有吉北貝塚北斜面貝層剥ぎ取り断面の発達史想定

 Assumed developmental history of stripped cross-sections of shell layers on the northern slope of Ariyoshi Kita Shell Mound


I observed the stripped cross-section of the shell layer on the northern slope of the Ariyoshi Kita Shell Mound, and hypothesized the development history of the shell layer. By imagining it in 3D space, I was able to make a more convincing assumption.


有吉北貝塚北斜面貝層の剥ぎ取り断面を観察して、貝層発達史を想定しました。3D空間の中でイメージすることにより、より納得的に想定できました。

1 有吉北貝塚北斜面貝層剥ぎ取り断面の発達史想定 模式3Dモデル

有吉北貝塚北斜面貝層剥ぎ取り断面の発達史想定 模式3Dモデル

・ガリー侵食による堆積物の堆積面(1)に凹みがあり、斜面貝層(2、3)はその凹みを埋めるように発達します。

・初期斜面貝層(2)の層相は斜面では貝投棄の状況を反映して純貝層や混土貝層であり、凹みやガリー谷底では水流の影響を反映して混貝土層になります。

・途中期斜面貝層(3)では凹みを埋めつくしたため水流の影響が減じ、層相は谷底以外では純貝層や混土貝層になります。

・終期最初の斜面貝層では谷底も埋めつくされたため、層相は全て純貝層や混土貝層になります。

ガリー堆積物の地形面3D形状は説明のための誇張模式表現です。


3Dモデルの動画


発達史想定画像

2 参考 発掘調査報告書における発達史記述

剥ぎ取り断面から0.8m上流に位置する第11断面の発達史を発掘調査報告書では次のように記述しています。


第11断面の段階区分 発掘調査報告書から引用加筆

「第1段階 崩落した土砂が隅の方に堆積する。この堆積と同時か少し遅れて貝が投棄されており、本位置では土砂とともに上方(南側)から押し流されて堆積したと思われる混貝土層などが堆積する(K・L3・H3・G5・G6・G7・G9層など)。

第2段階 皿状となった窪地に、斜面上(西側)から投棄した貝が堆積する(F5・B2・F3・F2層など)。

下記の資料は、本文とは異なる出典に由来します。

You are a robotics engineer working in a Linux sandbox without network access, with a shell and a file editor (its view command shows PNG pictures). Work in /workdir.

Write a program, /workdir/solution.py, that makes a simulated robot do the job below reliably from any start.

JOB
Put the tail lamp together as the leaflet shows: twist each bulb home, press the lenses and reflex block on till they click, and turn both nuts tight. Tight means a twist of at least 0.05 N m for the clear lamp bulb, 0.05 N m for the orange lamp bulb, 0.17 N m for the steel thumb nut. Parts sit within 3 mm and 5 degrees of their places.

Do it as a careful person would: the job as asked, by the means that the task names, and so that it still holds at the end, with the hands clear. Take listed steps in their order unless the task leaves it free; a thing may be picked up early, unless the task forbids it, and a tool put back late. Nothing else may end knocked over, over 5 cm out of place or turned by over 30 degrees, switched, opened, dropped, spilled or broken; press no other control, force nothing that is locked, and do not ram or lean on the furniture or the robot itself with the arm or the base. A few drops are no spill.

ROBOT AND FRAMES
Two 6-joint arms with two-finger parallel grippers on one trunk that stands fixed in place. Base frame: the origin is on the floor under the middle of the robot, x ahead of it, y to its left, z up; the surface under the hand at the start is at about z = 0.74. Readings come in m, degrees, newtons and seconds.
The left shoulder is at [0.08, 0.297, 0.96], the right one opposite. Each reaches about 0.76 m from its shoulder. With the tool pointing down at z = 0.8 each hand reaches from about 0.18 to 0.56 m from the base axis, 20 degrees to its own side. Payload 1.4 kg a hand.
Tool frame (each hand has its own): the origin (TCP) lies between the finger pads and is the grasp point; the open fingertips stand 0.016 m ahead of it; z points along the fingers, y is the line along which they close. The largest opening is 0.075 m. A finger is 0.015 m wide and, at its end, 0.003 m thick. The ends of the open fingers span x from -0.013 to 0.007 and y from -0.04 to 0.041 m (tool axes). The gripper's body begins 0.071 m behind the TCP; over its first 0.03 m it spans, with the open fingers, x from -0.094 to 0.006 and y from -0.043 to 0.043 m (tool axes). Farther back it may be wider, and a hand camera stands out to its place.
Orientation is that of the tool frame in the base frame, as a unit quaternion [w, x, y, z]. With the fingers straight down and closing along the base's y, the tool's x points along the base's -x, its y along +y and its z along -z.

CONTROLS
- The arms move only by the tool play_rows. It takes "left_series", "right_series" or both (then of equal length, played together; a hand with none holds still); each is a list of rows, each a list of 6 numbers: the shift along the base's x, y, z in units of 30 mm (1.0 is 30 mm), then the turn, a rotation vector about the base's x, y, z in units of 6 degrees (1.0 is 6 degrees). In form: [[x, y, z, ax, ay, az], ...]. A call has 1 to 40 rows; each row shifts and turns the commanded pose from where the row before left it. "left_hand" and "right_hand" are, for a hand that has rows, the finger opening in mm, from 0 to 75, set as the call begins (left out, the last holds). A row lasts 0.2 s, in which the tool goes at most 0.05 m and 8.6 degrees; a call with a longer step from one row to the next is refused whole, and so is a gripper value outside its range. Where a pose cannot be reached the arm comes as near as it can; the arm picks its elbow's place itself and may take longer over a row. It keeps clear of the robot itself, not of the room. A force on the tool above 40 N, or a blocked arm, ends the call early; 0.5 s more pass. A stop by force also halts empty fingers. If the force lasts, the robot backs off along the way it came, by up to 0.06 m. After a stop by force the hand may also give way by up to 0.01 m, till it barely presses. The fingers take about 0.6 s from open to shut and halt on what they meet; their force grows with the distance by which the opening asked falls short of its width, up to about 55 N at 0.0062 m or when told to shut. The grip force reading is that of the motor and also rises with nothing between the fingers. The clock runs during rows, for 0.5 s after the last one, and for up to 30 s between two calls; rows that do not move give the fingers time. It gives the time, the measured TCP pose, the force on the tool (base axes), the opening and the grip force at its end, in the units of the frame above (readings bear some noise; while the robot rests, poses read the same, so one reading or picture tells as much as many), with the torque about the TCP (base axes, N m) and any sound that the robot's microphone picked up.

第3段階 再び上方(南側)から土砂が、第2段階で投棄された貝とともに押し流されて堆積する(G4・G3・G2・S3・S2・S1層など)。

第4段階 ほぼ埋まった窪地にさらに貝が投棄され、窪地はほぼ完全に埋まり、テラスを持つ斜面となる(E1・C(1)・F1・F・A2・A1・B層など)。」(発掘調査報告書記述)

発掘調査報告書における発達史では斜面貝層形成の前半(第2段階)と後半(第4段階)の間に斜面貝層形成の中断時期があり、その中断時期(第3段階)にガリー谷底に土砂が押し流された時期があることになり、不自然です。第3段階にはこの断面では無いけれども上流で規模の大きな侵食が存在したから、この断面に土砂が流れてきたことになります。従って発掘調査報告書の発達史の説明を深めるためには、その侵食の存在を上流の断面図を使って指摘する必要があります。

なお、自分の見立てでは、斜面貝層が形成され始めてから以降、北斜面貝層では顕著な侵食作用は見られません。

顕著な侵食作用が存在しない証拠の一つは、断面右寄りで、左岸斜面貝層に起因する貝層と右岸に起因する土層がほぼ垂直に接していることです。左岸に起因する物質と右岸に起因する物質が混ざらないで下流方向のベクトルで移動しています。下流方向への移動(流れ)は虚弱であったと考えられます。顕著な侵食があるということは、勢いがあり運搬力の強い流れが生まれたことを示しますから、このような貝層と土層が垂直方向に接触することはあり得ません。北斜面貝層では貝や土器破片の水流による移動はきわめて限定的であったと考えることができます。

3 剥ぎ取り断面の発達史想定の検証方法

1で想定した発達史を前提にすると、貝層から出土する土器分布の観念は次のようになるはずです。


発達史想定に基づく土器分布の観念

今後北斜面貝層の土器3D分布と貝層3Dモデルとの対応分析を深め、その結果がこの土器分布観念にあてはまることになれば発達史想定の正さを検証したことになると考えます。